Being able to access all the bloods for the patients in the hospital and to be able to be alerted to the sick ones and already know about them before we usually do... Sometimes you know about them before the crash bleep comes through. You turn up and you think, “That was actually the alert I was coming to see.”
Participants in both teams found alerts to be particularly valuable for patients whose lead consultant was not a physician:
The most value came from patients under [...] surgical patients, for whom the list of priorities for their clinicians are very different from what [physicians] look for when they are looking after a patient. For those [patients], getting a rapid alert about deranged renal function is very valuable.
The provision of results and real-time clinical alerts and team communication via mobile phones introduced workload for clinicians in a new modality. Overall, experienced clinicians were able to integrate AKI alerts into their existing duties, discriminating between high- and low-priority cases and using this information to adjust their current priorities:
I would intermittently [...] check it, like I would [...] check emails, [...] check it every hour or so, something like that. And within 5 minutes or so I could easily flick through the alerts and [...] identify which ones I needed to see. [...] I felt it was very easy to use, I think some people when they were trying to use it would try and respond immediately to every alert. I wouldn’t personally, I didn’t think that was the best way to do it. Intermittently checking it throughout the day, I managed to keep on top of things.
However, some more junior clinicians in both teams felt that the pathway created additional workload and suggested that clinical review might not be deliverable to all patients by the AKI response team as configured currently:
It does increase our work. Some days [...] we can have eight or nine referrals. But there is obviously a huge issue about workload for many people. But if we need to increase the size of our team because of this then that’s a good thing. And also it highlights [...] the acuity of our patients in our hospital. These patients are not straightforward.
Others pointed out that the added burden of the app was related to the volume of
...if the noise of the system could be reduced it would be a lot better. If [we were] able to get rid of all the nonsense alerts, that would be fantastic.
Some respondents from the nephrology team pointed out that although important information was now more readily available, this created additional anxiety because it was not clear who was primarily responsible for delivering timely care. Once again, the need to expand the responsive workforce was suggested as a way to mitigate the workload-associated stress:
...as Renal [Registrars], [...] you are always now, in the back of your head, thinking “I’ve got this other job to do.” And I think it does create... not anxiety that keeps you up at night... But it’s another anxiety when you already have enough anxiety! So I think even if it was available in the hands of more people, or we were a bit clearer that during times of people being unwell who are your own patients, you shouldn’t prioritise Streams people because they are under another team, then that’s fine. That’s one way of dealing with it.

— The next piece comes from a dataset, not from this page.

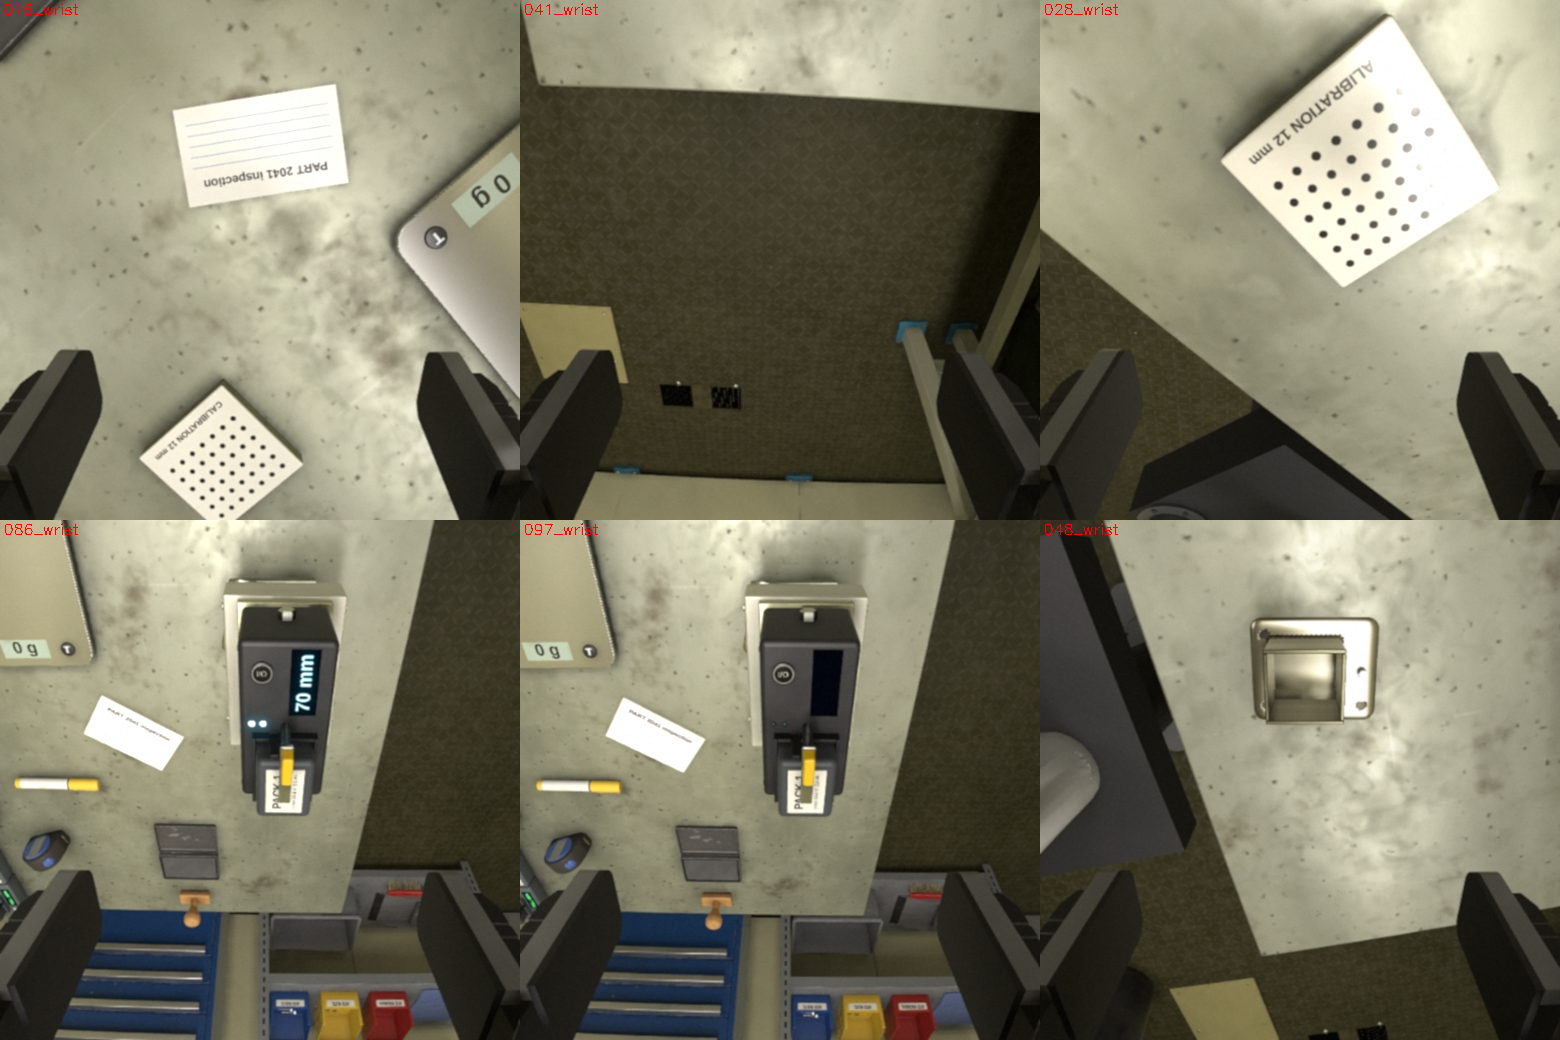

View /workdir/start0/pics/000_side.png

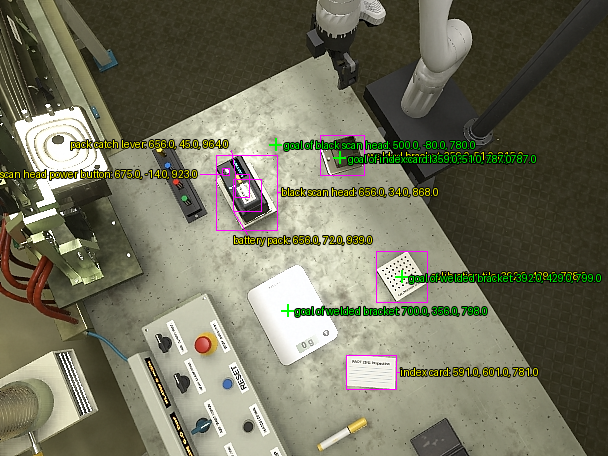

In summary, although the digitally enabled care pathway was widely valued for increasing efficient access to patient information, thus facilitating better care, some respondents reported increased workload and anxiety.
The digitally enabled care pathway was designed to expedite identification of AKI so as to avoid deterioration and improve outcomes, meaning that staff who normally respond to critically unwell patients would now also attend patients at lower risk. There was a divergence of opinion among members of the AKI response team about the rationale for this approach. Respondents in both teams pointed out that the AKI algorithm identified deteriorating patients at an earlier stage than was possible through other means:
It’s a good thing from the point of view that I know there are patients that are potentially sick out there. [...] You could have an AKI and look relatively well initially. But [...] nobody would have known about those patients.
Others emphasized the benefits of early recognition for patient health and in terms of reducing the complexity of required interventions:
I think it does a good job. We pick up patients that would maybe sit for another day or so before we pick them up. It’s certainly beneficial. It is more work, but we might be saving ourselves work in a couple of days, we might have to do more stuff to catch up.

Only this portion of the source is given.